10 of 13 people found the following review helpful
5.0 out of 5 stars 9.5/10 - Phenomenal, March 31, 2013
This review is from: BioShock Infinite - Playstation 3 (Video Game)
Note: May contain spoilers. Proceed with caution.

For video game enthusiasts everywhere the Bioshock franchise has become thee franchise this gen. From our trip to Rapture in 2007, and our subsequent return in 2010, this series has shown that the FPS genre is far from stale. It did so by testing your morality, giving you some small RPG elements, and creating an extremely strong and engaging narrative. Well I'm more than happy to announce that Infinite doesn't break that cycle and, at the risk of sounding premature, I'm willing to say that I think it surpasses the original in more ways than one.

It would be downright impossible to explain the story without lacing the entire summary with spoilers and that's not really what I want to do. For those who have already played the game they know exactly why the story is so fantastic. For those who are thinking about playing the game I would prefer not to ruin the experience. Normally I wouldn't mind having a spoiler or two, but I feel like that would take away from Infinite's beauty.

"Bring us the girl and wipe away the debt." This is a statement that you will hear countless times throughout this game's 10+ hour campaign. In short, it's this game's equivalent of "Would you kindly?" And no, I'm not joking. This one phrase is way more complex than what it appears to be at the beginning of the game. The entire story, in fact, is way more complex than what it appears to be. Which is why I enjoyed it so much. I was a little skeptical at first and I found myself expecting to be disappointed by a pretty generic story. I think this stemmed from past franchises having a weak third entry (Killzone, Resistance, etc.) but Infinite breaks that cycle.
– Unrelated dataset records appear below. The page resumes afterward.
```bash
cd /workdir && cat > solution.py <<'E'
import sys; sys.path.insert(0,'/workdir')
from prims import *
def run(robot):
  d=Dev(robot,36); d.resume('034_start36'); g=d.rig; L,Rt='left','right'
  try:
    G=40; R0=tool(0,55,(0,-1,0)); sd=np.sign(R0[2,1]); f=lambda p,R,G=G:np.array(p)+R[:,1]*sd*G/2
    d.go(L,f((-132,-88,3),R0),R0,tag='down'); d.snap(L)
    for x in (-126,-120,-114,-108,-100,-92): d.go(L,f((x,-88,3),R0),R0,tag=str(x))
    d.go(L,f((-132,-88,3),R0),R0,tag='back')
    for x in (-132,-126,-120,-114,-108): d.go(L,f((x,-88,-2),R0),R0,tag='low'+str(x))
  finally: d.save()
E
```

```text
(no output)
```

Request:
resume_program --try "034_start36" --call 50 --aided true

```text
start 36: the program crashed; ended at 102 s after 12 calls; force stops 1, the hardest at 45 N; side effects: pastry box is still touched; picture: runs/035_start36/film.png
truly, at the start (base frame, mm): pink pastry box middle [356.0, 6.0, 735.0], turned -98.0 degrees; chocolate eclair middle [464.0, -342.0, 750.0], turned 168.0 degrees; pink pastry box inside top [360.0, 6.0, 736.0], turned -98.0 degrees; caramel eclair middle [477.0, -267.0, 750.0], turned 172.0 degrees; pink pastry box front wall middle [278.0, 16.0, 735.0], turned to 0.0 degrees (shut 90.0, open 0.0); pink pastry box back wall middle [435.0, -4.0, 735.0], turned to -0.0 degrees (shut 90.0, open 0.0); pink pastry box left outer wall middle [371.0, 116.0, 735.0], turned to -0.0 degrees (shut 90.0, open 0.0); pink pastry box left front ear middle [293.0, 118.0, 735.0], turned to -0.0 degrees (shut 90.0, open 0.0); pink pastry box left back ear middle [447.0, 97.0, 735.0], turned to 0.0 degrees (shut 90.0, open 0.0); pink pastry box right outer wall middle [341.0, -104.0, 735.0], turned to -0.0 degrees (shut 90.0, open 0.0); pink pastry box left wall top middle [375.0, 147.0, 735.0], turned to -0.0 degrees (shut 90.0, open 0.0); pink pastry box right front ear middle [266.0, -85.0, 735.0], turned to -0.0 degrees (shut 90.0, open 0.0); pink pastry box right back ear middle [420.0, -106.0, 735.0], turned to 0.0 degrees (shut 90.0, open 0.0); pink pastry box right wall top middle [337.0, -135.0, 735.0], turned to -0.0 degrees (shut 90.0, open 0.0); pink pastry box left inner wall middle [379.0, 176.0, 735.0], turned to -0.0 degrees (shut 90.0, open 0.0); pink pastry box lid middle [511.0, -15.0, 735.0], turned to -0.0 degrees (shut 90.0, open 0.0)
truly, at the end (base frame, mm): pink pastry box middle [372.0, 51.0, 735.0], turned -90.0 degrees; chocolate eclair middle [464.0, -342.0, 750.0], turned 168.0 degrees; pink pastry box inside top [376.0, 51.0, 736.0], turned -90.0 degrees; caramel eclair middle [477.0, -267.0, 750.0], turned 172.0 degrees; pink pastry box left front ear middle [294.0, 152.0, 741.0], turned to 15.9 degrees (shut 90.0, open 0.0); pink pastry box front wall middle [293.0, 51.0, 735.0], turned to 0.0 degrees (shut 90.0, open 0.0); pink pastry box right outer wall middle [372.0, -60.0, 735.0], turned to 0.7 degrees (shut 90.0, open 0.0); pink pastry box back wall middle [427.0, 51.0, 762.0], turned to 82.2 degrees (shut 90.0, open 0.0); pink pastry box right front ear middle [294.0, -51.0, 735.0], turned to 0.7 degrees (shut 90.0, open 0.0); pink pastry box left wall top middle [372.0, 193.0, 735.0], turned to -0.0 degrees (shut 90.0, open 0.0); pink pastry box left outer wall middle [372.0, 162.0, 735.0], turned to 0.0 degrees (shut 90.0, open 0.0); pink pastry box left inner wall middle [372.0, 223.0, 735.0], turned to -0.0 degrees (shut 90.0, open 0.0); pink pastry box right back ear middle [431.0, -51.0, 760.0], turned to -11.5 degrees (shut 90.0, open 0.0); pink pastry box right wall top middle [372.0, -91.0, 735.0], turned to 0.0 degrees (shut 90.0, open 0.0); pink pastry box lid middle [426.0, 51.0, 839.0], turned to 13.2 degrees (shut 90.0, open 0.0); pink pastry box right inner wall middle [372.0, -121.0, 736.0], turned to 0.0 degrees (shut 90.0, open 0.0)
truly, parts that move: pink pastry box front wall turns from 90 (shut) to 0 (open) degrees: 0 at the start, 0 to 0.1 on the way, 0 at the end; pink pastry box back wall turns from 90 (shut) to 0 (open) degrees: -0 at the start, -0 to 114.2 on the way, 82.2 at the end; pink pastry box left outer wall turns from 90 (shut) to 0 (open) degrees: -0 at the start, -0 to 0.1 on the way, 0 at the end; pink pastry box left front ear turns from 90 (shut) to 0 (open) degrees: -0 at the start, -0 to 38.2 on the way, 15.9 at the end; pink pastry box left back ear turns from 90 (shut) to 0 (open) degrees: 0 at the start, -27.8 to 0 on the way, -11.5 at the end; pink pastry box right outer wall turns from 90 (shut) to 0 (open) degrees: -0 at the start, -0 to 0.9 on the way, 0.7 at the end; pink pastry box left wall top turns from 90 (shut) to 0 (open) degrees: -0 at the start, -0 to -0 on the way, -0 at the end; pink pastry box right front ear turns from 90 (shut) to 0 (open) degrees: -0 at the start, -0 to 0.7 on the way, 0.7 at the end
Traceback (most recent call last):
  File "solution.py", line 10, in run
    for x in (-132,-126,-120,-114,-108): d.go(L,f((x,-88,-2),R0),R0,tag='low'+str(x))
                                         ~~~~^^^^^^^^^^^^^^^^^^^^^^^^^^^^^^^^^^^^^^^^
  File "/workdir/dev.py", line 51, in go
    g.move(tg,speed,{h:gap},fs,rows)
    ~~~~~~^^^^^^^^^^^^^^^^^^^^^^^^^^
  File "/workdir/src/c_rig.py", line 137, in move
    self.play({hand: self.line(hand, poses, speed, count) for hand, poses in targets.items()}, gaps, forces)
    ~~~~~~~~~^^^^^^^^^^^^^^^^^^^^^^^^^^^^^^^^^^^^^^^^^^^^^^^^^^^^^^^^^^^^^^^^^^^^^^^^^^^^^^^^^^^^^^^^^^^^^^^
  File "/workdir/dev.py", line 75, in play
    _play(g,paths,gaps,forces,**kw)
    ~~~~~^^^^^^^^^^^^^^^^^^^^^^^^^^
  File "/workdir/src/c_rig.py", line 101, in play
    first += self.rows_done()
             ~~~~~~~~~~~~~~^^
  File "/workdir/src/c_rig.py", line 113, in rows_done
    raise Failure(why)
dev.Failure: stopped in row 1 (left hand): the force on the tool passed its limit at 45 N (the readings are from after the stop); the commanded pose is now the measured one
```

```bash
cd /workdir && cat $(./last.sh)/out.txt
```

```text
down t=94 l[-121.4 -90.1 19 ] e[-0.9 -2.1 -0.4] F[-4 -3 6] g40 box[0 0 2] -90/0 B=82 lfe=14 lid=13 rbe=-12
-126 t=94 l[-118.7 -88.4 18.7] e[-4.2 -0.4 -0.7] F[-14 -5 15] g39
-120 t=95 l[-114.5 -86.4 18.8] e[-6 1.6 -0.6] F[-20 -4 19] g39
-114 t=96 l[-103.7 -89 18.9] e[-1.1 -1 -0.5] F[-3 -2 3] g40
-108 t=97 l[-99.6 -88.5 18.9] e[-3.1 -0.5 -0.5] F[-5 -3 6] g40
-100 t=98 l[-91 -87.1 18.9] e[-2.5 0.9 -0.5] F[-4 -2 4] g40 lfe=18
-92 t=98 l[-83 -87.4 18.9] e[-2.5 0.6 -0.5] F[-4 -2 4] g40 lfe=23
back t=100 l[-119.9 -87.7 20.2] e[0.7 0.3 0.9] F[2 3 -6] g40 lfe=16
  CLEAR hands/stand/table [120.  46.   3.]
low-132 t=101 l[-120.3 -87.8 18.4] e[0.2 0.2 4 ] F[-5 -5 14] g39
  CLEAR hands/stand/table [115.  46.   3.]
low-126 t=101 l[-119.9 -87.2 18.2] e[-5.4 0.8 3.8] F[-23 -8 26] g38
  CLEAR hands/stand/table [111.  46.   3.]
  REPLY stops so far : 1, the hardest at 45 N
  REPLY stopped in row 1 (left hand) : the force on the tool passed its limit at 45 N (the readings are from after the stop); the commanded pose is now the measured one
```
What starts as a simple mission to free Elizabeth from her captivity in order to pay off some gambling debts soon turns into a complex story about infinite realities. I will admit that while I had a vague understanding of what happened at the end I wasn't 100% sure. A simple Google search let me know that I was right for the most part, but, just as there's an infinite number of realities, there's an infinite number of ways to interpret the ending. Some people have even gone as far as actually making connections between Columbia and the world of Rapture. Now at this point in time most of this is just speculation, but a lot of it makes sense in the context of this story.

One thing this franchise is known for is its sense of atmosphere. Even though we might not be in Rapture anymore it doesn't mean that element got tossed out as well. Walking through Columbia I felt like I was in 1912. The way the buildings were decorated and the racist comments overheard from common citizens are just some small examples of how this game transports you to a different time period. Then there's the music that does a fantastic job at bringing the already beautiful visuals to life. It makes you creep around corners in fear of walking into a huge group of soldiers. I remember one part of the game where I was looking at a monitor as Comstock talked to me and when I turned around there was a Boy of Silence right in my face. I literally jumped in my seat and screamed "JESUS CHRIST!" None of that would have been possible without the eerie tone set by the music. It does a wonderful job at enhancing the player's experience as he/she wanders around Columbia.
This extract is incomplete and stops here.